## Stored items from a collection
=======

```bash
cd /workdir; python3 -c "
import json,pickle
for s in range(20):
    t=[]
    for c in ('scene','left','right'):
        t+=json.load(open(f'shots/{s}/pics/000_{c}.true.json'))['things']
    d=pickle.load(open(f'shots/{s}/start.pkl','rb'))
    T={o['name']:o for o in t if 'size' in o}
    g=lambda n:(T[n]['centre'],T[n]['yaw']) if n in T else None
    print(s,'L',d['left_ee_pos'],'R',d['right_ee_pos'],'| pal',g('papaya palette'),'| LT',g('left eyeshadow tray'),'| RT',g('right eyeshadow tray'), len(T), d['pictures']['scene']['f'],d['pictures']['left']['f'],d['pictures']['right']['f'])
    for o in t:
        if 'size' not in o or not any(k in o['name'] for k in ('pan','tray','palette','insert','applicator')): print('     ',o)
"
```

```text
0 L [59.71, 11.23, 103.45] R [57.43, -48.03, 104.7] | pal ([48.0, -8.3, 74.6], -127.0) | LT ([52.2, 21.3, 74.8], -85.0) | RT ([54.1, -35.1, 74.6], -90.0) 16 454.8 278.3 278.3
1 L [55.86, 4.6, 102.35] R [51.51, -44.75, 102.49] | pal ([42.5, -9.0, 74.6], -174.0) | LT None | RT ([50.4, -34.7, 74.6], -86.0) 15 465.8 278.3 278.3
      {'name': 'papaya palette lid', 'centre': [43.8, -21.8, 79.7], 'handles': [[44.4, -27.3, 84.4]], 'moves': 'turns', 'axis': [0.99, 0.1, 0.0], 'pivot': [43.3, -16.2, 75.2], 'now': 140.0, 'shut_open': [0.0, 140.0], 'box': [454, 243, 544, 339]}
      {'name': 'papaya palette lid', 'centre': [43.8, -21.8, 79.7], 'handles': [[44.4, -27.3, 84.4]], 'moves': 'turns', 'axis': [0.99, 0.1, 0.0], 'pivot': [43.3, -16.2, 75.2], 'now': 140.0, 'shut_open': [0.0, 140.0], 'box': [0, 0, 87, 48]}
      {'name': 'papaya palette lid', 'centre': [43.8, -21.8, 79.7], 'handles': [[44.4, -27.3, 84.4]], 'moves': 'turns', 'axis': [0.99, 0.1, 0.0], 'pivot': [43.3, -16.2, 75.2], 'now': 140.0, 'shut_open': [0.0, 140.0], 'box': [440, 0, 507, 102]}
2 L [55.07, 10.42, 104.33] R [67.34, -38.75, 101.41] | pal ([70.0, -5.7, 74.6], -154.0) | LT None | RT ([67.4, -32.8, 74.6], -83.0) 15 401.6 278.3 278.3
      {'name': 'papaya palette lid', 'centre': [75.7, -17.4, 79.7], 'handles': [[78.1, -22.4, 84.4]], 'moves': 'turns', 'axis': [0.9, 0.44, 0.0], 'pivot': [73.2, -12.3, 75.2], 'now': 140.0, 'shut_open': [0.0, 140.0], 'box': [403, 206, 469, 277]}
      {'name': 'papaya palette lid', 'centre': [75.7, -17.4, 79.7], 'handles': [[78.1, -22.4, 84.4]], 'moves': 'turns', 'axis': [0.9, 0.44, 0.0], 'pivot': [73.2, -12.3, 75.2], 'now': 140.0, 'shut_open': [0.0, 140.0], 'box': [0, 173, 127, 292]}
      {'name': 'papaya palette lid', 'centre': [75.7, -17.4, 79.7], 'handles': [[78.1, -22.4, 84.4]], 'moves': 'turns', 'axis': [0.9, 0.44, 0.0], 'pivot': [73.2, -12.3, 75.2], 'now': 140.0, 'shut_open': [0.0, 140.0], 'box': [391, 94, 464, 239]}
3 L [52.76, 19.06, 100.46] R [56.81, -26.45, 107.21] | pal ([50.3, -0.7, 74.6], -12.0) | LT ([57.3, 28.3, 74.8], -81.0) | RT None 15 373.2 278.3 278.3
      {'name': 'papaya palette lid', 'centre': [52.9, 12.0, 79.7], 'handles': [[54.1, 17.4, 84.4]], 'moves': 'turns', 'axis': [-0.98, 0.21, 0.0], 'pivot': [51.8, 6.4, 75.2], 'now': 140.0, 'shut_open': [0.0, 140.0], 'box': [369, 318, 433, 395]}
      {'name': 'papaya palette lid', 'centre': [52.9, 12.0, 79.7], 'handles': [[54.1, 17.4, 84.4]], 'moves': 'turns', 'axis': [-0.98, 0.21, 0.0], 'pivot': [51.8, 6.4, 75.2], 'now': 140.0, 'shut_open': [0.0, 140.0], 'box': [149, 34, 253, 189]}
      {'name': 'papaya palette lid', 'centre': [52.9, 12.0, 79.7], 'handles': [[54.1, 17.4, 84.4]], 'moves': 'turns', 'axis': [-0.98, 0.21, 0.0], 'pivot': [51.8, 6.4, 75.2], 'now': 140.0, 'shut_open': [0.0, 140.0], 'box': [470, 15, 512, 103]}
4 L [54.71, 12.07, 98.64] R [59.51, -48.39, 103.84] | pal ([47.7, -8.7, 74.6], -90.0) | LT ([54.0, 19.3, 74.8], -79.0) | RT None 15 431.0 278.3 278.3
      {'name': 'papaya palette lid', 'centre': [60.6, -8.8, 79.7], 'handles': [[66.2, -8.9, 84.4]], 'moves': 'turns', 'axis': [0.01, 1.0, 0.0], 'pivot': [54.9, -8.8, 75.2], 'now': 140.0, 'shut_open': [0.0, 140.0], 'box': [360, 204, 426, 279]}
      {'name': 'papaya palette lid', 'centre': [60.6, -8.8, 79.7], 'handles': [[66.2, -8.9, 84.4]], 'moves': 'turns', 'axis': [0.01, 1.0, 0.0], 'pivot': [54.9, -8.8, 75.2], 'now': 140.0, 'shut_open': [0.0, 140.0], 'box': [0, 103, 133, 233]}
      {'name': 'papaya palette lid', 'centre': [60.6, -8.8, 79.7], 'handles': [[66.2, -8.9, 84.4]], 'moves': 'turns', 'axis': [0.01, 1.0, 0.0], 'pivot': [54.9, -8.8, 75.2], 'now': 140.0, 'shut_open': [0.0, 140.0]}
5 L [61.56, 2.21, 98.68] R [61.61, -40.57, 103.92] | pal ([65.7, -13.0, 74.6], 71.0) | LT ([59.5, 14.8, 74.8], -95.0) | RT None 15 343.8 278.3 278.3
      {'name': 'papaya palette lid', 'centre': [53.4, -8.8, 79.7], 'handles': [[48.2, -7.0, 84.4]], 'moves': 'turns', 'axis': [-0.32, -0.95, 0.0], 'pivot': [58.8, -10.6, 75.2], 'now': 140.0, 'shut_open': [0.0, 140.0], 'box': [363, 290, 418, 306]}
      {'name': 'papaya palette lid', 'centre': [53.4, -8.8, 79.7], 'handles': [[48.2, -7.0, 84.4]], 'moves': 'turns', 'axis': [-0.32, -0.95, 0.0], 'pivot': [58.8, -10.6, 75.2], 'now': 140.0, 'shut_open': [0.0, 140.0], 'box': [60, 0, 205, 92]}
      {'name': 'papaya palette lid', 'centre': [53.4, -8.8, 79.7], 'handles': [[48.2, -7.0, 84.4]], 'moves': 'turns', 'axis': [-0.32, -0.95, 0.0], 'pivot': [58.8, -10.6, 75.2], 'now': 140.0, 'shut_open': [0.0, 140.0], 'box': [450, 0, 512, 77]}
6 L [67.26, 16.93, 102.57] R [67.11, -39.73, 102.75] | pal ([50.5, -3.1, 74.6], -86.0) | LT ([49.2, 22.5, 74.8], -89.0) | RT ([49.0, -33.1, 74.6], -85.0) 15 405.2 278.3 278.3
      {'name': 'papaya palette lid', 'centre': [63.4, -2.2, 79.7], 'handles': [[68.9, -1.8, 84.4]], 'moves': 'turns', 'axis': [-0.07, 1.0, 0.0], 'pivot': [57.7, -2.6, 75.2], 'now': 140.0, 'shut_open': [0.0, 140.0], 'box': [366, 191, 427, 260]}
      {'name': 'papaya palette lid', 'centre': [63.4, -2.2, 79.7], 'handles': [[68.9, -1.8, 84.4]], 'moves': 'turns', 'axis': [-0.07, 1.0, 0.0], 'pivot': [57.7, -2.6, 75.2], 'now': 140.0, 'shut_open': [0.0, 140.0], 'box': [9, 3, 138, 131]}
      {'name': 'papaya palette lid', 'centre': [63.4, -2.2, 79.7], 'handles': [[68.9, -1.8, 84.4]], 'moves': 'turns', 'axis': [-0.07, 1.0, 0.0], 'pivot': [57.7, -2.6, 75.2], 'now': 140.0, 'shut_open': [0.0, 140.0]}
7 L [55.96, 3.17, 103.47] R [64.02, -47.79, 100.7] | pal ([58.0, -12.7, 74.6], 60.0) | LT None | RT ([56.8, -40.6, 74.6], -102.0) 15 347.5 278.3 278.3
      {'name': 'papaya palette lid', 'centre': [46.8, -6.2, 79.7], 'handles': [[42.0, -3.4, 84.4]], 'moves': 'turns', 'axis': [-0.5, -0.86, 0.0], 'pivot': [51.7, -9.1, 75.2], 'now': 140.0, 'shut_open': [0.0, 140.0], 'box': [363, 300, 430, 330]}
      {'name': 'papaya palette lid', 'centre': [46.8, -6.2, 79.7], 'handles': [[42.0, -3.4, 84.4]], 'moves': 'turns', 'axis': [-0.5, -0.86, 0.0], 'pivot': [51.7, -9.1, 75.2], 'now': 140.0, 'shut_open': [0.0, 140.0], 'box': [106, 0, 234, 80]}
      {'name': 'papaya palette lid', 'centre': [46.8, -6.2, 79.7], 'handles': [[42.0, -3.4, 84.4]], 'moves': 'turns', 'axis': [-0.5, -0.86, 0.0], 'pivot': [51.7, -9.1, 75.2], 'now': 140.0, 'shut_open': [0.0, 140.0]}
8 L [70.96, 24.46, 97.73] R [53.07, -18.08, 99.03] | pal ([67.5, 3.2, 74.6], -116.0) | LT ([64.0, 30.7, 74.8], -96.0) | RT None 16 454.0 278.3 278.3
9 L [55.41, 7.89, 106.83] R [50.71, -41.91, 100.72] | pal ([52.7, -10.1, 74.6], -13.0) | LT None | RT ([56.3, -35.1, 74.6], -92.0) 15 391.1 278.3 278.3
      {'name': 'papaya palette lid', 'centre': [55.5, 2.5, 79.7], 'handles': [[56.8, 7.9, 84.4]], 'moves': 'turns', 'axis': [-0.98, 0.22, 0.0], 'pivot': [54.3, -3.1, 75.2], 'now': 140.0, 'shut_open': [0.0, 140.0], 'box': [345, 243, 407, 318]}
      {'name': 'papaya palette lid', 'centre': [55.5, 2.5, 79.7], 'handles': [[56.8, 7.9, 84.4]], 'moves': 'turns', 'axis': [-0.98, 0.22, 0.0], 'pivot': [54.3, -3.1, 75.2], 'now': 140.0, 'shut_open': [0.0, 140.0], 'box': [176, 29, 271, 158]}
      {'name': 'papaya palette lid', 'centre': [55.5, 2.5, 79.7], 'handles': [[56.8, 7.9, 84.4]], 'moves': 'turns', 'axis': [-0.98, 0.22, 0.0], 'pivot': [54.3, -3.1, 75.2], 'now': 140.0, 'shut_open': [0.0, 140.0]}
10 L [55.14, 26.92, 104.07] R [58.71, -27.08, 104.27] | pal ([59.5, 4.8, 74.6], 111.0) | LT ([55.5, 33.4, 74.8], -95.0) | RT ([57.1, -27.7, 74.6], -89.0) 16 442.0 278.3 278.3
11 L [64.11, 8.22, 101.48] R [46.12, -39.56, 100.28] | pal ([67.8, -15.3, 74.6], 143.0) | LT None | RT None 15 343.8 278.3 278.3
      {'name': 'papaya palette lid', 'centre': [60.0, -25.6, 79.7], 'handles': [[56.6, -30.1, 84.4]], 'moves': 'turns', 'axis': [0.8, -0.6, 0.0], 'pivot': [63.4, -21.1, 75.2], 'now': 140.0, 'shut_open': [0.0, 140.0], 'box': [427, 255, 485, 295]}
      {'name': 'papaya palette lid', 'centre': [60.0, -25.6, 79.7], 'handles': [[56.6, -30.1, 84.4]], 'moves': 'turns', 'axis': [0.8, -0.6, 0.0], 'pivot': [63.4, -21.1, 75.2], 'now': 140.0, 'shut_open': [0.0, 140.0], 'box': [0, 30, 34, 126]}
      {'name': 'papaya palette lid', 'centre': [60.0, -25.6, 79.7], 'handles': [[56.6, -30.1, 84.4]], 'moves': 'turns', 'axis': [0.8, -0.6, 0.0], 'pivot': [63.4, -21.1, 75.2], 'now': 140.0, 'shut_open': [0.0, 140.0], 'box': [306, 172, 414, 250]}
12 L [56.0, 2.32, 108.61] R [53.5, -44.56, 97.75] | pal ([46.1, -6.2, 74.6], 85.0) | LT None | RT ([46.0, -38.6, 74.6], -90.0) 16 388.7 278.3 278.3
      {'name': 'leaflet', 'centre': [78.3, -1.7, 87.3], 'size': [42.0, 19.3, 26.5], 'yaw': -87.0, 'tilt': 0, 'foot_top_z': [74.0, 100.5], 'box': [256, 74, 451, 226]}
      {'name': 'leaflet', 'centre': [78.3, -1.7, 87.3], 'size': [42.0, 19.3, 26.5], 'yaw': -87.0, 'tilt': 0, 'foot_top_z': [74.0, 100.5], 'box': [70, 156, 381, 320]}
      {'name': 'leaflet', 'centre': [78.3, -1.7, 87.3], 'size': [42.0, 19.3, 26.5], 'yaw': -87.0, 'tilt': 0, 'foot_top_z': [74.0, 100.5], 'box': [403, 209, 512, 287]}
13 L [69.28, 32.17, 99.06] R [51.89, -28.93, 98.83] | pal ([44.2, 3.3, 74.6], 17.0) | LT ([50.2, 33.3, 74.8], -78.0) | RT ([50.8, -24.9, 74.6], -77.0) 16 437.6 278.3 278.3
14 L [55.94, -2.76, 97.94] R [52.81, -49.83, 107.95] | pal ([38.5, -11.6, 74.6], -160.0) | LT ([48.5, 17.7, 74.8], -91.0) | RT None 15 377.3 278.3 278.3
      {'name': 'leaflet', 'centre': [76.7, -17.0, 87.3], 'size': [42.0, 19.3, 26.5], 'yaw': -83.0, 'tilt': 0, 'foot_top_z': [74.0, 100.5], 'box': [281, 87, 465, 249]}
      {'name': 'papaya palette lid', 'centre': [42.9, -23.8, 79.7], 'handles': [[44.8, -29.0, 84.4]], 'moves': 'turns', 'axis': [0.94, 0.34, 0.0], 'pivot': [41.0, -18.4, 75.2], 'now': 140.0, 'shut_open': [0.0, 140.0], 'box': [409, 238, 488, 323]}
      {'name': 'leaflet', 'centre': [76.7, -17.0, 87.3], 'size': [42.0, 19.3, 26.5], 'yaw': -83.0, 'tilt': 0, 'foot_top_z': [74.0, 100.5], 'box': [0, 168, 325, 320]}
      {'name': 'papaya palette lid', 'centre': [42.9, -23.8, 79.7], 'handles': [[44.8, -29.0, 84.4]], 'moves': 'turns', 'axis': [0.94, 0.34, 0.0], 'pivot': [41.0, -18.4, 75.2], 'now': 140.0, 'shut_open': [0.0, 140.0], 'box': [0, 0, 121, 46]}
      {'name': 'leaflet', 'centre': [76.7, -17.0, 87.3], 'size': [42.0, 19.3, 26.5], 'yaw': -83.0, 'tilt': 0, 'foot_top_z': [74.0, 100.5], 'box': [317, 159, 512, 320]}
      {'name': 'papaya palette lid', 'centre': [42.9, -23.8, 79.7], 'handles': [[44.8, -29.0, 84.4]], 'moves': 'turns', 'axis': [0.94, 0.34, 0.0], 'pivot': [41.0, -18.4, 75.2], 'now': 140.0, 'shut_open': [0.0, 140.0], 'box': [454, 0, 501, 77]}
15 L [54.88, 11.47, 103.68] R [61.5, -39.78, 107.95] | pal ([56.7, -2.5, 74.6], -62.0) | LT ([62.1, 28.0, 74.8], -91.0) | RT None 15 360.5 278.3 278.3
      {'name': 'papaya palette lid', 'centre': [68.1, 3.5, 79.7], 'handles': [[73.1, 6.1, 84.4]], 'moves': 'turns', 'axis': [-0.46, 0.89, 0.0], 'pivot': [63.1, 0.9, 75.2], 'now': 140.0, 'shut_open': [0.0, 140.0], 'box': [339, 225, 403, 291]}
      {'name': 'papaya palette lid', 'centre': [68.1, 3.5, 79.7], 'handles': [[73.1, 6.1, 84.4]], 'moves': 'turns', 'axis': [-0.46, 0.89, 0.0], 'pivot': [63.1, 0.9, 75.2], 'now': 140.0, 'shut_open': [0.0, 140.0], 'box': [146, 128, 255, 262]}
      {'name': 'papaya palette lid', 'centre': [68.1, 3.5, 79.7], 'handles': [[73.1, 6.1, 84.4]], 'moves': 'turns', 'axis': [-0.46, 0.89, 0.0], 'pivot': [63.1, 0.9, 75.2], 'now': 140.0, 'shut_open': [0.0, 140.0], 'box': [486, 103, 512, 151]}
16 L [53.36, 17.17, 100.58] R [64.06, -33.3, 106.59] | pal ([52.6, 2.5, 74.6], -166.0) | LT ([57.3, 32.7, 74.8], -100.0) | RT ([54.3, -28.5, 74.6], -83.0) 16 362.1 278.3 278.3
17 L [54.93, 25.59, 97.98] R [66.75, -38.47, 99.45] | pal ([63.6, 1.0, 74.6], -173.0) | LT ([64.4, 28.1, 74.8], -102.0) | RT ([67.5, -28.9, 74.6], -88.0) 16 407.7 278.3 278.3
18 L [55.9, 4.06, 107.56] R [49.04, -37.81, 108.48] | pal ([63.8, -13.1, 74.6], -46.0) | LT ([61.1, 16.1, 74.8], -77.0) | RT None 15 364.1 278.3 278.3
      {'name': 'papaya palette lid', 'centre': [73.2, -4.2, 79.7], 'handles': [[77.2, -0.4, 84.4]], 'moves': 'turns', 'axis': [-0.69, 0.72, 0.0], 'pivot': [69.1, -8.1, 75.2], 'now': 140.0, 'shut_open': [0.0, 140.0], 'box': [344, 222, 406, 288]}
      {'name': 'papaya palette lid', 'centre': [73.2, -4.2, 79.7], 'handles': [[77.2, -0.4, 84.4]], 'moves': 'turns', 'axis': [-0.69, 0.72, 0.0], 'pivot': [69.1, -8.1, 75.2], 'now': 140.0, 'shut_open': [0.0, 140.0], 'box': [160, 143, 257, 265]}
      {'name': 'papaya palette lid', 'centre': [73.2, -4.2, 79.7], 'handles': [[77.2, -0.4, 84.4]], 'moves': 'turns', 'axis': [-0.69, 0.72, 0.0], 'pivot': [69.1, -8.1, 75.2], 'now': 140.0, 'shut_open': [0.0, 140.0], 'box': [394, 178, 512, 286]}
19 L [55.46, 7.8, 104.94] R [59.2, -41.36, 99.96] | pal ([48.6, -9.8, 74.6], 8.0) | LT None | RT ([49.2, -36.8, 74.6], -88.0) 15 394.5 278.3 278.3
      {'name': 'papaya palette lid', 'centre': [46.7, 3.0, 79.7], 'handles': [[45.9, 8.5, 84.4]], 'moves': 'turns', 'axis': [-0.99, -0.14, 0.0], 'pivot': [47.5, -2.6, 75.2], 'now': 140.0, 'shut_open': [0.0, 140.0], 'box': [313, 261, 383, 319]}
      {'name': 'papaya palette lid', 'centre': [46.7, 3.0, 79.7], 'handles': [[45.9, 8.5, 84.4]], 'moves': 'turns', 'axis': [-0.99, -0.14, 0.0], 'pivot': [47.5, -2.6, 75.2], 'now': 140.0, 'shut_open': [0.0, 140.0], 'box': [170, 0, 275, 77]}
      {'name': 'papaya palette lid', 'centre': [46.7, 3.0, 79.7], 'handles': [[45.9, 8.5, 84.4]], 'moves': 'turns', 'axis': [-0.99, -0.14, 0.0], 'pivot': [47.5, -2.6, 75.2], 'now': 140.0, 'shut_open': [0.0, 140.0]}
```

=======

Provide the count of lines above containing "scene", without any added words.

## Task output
2